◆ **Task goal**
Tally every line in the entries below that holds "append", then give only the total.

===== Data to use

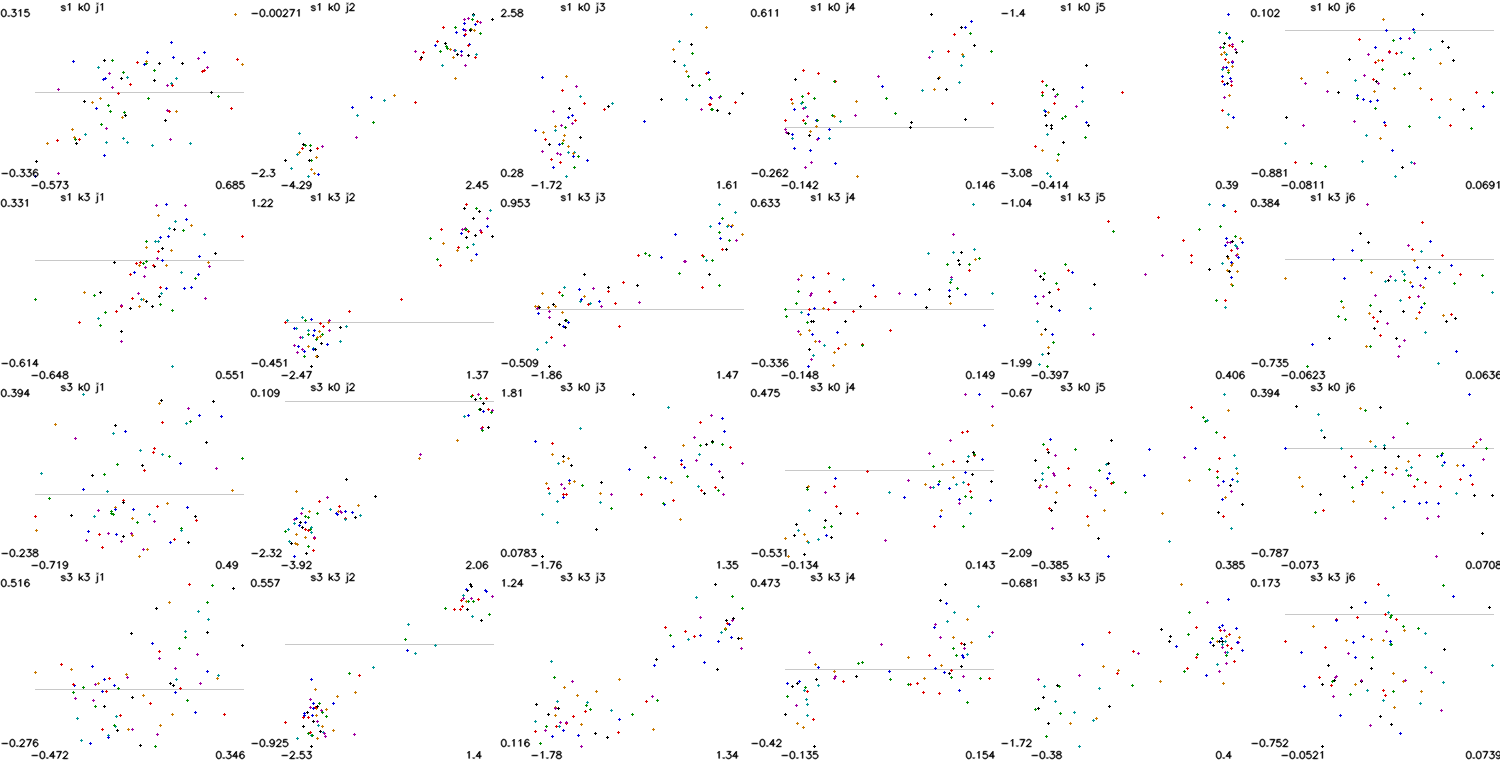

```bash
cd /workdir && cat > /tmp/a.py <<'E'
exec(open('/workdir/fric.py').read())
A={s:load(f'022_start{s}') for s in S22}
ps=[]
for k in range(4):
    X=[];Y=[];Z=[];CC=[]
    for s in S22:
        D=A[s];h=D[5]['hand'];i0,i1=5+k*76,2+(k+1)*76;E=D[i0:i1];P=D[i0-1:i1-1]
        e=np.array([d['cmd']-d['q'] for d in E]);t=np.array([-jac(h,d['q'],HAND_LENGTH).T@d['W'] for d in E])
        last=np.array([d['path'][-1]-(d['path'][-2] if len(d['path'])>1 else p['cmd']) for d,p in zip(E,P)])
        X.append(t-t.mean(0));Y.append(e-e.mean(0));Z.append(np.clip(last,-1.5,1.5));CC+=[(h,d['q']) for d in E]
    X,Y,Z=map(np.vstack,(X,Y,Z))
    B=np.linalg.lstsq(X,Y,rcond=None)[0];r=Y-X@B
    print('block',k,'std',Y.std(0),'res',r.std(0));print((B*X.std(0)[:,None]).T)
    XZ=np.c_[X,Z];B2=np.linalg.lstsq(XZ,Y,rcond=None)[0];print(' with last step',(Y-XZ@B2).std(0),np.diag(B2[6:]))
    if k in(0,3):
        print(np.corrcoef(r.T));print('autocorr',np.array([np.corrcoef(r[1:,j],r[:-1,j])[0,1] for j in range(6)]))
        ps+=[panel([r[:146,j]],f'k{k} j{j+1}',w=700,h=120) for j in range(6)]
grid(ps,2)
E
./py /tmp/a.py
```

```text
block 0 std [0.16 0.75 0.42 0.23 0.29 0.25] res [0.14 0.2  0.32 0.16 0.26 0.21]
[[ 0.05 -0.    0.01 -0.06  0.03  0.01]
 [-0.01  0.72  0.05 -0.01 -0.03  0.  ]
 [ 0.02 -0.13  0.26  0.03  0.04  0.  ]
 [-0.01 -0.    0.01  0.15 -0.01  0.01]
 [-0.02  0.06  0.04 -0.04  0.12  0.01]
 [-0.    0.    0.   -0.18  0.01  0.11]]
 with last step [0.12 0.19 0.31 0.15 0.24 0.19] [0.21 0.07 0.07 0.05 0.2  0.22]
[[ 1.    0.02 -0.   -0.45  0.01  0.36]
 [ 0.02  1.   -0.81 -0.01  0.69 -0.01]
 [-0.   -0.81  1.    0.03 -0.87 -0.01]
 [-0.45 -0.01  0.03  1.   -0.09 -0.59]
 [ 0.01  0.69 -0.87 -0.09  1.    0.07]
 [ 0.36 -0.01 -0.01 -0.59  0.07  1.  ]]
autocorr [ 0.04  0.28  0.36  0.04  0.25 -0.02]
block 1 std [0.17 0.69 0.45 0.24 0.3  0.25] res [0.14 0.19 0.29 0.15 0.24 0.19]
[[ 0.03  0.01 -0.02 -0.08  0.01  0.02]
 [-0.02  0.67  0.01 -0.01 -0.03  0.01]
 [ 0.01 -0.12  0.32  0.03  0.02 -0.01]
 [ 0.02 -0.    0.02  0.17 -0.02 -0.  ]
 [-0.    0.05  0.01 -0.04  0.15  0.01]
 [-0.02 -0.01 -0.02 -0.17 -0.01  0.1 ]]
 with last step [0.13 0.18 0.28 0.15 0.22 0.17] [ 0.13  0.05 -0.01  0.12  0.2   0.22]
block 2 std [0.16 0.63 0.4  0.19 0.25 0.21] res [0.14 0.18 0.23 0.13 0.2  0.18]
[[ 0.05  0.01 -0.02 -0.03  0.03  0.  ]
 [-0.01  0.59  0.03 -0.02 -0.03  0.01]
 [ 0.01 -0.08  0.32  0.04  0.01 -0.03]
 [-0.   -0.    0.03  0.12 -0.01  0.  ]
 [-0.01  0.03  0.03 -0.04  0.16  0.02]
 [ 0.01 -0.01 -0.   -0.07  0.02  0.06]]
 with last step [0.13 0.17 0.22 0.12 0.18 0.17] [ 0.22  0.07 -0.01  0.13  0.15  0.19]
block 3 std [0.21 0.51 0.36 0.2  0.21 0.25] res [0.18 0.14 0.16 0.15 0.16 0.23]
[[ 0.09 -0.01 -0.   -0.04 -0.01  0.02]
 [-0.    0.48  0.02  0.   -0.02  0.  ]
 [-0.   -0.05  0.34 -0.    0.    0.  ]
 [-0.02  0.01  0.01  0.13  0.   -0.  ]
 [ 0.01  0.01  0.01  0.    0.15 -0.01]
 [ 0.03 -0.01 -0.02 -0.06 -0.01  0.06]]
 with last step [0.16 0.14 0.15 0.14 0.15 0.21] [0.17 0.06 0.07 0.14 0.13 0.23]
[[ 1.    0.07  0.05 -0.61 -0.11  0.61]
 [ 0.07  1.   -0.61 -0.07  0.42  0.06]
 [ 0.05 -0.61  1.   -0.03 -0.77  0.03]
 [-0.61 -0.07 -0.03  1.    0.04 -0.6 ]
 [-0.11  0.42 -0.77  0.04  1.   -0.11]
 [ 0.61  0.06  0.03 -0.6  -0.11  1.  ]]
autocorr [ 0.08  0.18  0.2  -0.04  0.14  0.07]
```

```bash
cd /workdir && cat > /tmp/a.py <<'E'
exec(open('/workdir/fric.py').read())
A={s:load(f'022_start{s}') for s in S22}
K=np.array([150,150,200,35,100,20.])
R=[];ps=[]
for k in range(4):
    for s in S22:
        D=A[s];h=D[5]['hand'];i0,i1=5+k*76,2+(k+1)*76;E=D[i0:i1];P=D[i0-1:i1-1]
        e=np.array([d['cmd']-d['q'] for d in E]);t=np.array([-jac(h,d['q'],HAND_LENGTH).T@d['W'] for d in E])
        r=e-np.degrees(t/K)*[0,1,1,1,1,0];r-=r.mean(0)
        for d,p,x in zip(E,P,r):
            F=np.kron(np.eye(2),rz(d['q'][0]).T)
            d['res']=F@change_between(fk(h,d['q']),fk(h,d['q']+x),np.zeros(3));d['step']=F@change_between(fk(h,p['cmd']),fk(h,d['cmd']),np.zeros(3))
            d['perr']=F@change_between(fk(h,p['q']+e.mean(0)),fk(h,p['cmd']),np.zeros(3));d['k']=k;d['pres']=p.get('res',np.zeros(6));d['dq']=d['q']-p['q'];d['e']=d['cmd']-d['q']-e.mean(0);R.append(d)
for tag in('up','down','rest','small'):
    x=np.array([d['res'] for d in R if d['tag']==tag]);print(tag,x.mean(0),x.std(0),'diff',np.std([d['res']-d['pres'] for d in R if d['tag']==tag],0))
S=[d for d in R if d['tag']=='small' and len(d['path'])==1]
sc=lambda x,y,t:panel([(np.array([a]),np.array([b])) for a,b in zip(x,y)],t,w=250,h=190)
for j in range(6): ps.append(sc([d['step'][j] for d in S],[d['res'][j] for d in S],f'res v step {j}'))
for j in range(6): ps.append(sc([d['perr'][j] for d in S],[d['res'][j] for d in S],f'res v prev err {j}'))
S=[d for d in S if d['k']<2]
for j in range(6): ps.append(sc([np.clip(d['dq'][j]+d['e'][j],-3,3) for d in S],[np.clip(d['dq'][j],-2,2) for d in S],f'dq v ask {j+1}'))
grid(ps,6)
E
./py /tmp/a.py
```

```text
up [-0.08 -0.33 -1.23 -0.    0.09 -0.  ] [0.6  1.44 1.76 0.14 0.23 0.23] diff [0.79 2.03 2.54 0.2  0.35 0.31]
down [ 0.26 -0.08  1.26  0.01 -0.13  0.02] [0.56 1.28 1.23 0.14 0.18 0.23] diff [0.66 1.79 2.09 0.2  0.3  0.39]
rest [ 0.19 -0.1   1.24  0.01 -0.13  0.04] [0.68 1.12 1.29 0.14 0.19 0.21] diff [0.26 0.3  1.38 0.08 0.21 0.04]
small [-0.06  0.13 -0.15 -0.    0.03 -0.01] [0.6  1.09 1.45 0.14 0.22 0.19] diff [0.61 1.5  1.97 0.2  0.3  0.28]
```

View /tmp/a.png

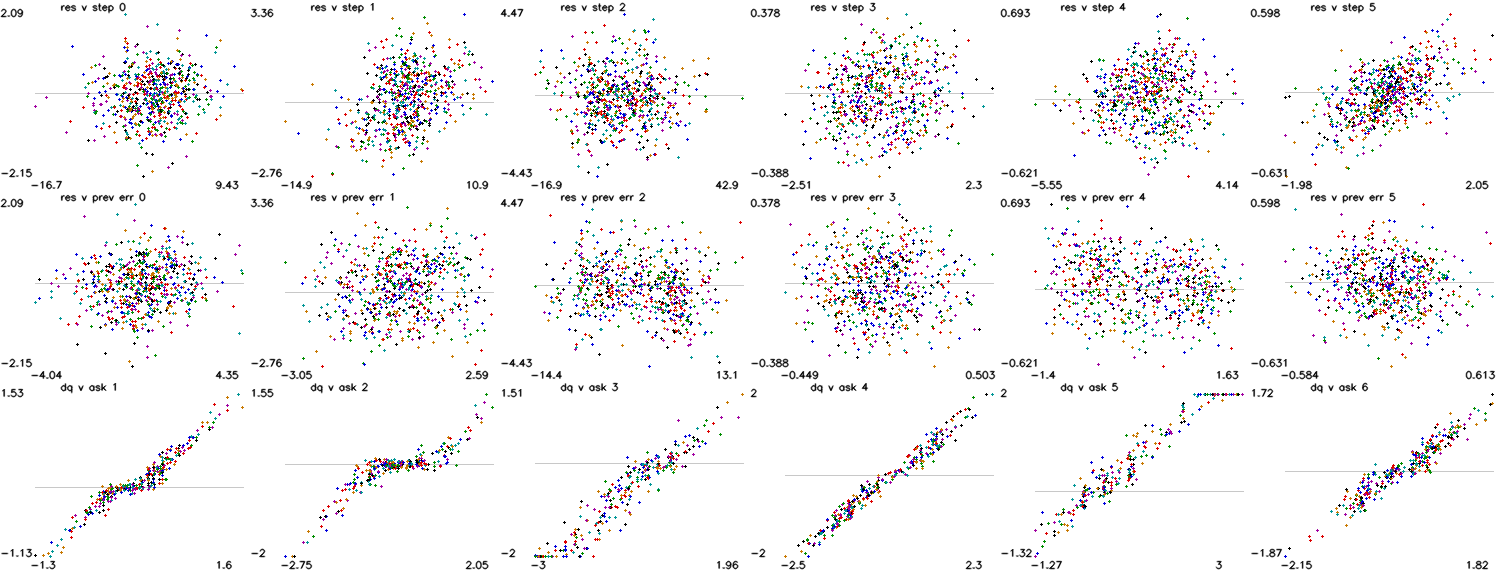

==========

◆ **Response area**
5